Epstein–Zin preferences (recursive utility) are useful because they separate risk aversion (\( \gamma \) ) and willingness to substitute consumption across time (elasticity of intertemporal substitution-EIS, \(\Psi = \frac{1}{1-\alpha}\)).
\[ U_t = \left( (1-\beta) C_t^\alpha + \beta \mathbb{E}_t \left[ U_{t+1}^{1-\gamma}\right]^\frac{\alpha}{1-\gamma}\right)^\frac{1}{\alpha}\]
This distinction is important for long-horizon investors. An institution may be highly averse to permanent losses but willing to accept short-term volatility. A single quadratic objective does not capture this nuance effectively.
For pension funds, the objective may need to go further still. The relevant state variable may not be asset wealth alone, but funded status, contribution stability, benefit security, or a measure of solvency risk.
For an endowment or foundation, the objective may need to balance current spending with preservation of real wealth.
In other words, the appropriate utility function should align with the institution’s mandate.
From Portfolio Optimisation to Policy Optimisation
This represents the underlying challenge.
Mean-variance optimisation selects a portfolio. A long-horizon institution, however, needs to select a policy.
That policy may include:
- a strategic risk target,
- a reference portfolio,
- rebalancing rules,
- liquidity reserves,
- spending or contribution policies,
- private-market pacing,
- hedge ratios,
- and responses to changing funded status or market conditions.
These decisions interact over time and cannot be reduced to a single portfolio allocation determined at a single point in time.
A multi-period framework, therefore, poses a different question:
What sequence of portfolio decisions is most likely to fulfil the institution’s mandate across a variety of future states?
This is much closer to the actual challenge institutions face.
Mean-Variance Still Has a Role
None of this means mean-variance optimisation should be discarded.
It remains useful as:
- a diagnostic tool,
- a way to identify obvious inefficiencies,
- a local approximation,
- a method for comparing candidate portfolios,
The mistake is not using mean-variance optimisation. The mistake is treating it as the complete solution.

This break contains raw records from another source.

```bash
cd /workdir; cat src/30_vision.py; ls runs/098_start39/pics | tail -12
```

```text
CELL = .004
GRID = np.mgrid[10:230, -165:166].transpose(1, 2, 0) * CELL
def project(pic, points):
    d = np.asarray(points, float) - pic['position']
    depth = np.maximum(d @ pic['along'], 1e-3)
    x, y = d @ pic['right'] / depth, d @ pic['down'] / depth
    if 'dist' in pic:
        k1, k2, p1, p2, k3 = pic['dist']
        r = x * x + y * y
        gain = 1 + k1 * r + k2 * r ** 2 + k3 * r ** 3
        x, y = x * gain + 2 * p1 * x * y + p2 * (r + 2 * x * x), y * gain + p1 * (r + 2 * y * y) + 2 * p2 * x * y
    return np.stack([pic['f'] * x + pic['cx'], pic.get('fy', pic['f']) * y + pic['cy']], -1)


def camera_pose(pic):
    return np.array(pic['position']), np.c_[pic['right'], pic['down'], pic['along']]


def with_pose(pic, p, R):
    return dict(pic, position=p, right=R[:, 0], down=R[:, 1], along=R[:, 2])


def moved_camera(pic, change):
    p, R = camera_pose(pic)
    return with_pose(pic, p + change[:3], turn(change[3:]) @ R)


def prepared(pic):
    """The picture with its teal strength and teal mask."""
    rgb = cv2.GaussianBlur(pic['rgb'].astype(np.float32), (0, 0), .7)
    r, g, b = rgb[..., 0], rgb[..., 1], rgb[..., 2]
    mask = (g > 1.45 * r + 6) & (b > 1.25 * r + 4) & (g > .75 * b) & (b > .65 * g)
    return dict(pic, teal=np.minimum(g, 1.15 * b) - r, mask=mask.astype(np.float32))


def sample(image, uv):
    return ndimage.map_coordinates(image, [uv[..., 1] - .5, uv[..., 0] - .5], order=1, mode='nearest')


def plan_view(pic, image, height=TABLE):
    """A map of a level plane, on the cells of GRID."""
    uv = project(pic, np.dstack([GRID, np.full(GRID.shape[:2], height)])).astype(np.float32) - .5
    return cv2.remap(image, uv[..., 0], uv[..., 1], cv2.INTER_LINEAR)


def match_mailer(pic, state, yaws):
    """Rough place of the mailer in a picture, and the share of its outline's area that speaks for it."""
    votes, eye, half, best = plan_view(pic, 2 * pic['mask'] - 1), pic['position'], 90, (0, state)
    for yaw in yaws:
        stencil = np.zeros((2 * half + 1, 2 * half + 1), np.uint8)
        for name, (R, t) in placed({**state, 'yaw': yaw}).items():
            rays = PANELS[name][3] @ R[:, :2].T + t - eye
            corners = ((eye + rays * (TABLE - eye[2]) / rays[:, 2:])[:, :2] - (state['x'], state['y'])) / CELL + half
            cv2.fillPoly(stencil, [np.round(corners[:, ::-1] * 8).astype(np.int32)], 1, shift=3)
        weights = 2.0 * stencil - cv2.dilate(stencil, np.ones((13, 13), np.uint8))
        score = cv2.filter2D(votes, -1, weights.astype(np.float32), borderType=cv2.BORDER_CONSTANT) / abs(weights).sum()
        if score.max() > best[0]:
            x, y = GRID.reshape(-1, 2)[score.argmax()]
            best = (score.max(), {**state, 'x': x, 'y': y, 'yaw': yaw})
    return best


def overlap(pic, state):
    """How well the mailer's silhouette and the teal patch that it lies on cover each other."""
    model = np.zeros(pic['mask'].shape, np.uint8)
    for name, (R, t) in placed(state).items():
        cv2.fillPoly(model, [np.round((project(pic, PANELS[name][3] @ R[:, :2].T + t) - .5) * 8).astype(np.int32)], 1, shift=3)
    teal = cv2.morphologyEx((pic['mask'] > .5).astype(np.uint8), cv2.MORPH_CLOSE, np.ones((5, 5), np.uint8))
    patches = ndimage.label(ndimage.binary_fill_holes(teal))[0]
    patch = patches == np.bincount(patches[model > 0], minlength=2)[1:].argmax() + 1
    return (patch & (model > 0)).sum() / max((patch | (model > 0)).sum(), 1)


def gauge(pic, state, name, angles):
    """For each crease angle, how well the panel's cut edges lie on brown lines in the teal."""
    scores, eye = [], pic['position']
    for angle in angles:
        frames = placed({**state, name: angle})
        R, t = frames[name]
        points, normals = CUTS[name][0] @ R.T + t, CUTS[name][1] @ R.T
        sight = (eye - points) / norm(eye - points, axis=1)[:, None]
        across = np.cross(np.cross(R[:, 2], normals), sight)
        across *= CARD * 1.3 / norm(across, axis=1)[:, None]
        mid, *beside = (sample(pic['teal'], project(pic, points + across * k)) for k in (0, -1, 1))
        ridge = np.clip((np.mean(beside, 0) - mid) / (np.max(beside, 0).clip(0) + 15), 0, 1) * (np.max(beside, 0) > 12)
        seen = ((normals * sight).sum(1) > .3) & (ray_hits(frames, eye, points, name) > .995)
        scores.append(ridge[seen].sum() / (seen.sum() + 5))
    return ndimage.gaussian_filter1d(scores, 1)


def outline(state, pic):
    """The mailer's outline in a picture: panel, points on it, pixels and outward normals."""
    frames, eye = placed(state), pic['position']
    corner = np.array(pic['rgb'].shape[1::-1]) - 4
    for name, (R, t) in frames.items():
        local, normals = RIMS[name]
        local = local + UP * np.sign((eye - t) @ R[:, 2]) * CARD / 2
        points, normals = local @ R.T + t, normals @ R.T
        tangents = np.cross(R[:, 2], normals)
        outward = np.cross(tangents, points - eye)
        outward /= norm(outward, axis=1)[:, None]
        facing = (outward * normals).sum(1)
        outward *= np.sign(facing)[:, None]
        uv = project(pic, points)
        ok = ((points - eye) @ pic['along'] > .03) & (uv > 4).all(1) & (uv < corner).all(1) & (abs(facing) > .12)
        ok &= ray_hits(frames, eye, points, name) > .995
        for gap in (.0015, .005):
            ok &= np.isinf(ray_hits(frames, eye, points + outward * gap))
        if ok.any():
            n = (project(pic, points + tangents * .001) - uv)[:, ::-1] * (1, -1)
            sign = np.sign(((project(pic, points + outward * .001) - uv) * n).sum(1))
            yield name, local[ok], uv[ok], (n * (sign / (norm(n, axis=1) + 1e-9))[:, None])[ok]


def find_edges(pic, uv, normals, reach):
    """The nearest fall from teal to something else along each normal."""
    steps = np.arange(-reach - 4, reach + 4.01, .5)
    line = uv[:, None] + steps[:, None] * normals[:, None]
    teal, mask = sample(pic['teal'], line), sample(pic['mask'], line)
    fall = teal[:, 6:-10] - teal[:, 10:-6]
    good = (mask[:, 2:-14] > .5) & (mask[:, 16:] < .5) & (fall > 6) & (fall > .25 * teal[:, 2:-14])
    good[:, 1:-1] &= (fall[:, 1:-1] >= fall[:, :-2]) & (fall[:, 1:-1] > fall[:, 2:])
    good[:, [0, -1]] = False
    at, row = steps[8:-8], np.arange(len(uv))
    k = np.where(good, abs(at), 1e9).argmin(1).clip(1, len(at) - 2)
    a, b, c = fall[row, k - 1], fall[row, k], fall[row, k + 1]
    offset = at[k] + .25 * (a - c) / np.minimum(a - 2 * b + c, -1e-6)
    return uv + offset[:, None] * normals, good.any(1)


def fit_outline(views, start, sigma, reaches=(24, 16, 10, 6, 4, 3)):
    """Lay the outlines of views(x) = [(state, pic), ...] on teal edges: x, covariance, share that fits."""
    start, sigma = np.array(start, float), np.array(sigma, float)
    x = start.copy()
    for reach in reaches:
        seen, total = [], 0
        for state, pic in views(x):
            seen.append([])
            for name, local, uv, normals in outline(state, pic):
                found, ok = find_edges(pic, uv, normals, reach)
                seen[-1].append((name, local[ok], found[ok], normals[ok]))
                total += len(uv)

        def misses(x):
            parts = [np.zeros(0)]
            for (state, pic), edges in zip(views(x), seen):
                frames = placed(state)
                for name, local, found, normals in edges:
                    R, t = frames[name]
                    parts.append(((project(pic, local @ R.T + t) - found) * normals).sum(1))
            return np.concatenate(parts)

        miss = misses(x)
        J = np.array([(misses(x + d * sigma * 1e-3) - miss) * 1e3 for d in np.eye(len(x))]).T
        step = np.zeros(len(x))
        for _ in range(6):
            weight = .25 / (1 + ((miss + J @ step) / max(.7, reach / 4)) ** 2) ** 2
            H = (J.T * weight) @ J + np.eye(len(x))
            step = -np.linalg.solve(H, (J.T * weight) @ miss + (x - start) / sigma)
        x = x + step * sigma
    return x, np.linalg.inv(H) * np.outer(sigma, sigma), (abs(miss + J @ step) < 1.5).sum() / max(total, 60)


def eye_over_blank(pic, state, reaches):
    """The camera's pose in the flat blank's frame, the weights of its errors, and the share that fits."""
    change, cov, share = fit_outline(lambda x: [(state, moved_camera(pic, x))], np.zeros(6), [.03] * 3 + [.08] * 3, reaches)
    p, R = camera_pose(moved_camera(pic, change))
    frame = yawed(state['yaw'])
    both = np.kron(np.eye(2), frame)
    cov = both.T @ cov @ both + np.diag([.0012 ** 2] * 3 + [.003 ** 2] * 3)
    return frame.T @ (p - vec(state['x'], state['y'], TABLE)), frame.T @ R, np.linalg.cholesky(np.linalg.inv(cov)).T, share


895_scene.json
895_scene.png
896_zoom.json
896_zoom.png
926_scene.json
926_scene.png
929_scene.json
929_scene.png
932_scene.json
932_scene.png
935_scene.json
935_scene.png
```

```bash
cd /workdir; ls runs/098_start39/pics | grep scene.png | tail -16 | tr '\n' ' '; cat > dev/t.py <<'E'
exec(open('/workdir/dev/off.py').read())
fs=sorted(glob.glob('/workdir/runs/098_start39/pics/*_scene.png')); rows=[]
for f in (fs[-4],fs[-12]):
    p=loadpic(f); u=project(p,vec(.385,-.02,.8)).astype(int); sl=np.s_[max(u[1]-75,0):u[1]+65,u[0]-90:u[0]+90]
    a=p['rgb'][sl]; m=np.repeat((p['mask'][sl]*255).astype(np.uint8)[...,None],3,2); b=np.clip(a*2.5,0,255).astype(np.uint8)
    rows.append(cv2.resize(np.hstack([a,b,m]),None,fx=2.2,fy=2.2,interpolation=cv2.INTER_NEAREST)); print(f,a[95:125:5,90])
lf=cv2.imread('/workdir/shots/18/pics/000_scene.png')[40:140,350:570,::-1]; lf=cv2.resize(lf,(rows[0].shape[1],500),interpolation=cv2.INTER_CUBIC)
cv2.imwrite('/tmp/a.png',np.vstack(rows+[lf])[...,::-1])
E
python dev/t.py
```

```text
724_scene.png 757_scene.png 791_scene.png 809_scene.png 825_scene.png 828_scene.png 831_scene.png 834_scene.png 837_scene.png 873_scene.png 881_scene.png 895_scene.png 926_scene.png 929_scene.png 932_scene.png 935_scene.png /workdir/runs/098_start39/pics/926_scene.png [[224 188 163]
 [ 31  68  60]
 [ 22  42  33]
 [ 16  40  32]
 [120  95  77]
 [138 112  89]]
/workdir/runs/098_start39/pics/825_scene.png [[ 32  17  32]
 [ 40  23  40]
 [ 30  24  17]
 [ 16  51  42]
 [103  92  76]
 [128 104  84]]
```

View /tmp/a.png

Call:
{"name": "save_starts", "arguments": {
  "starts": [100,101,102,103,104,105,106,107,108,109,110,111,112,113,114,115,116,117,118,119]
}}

For long-horizon investors, portfolio optimisation cannot be separated from future decisions, cash flows, liabilities, liquidity, and governance. The investment problem remains dynamic, even if the model does not reflect this.
A pension fund is not maximising one-period terminal wealth. An endowment is not investing for a single date. A foundation is not indifferent to the path between today and the final horizon.
They are managing a series of obligations and decisions over time. This requires more than simply identifying an efficient frontier. It requires a multi-period decision framework tailored to the institution’s mandate.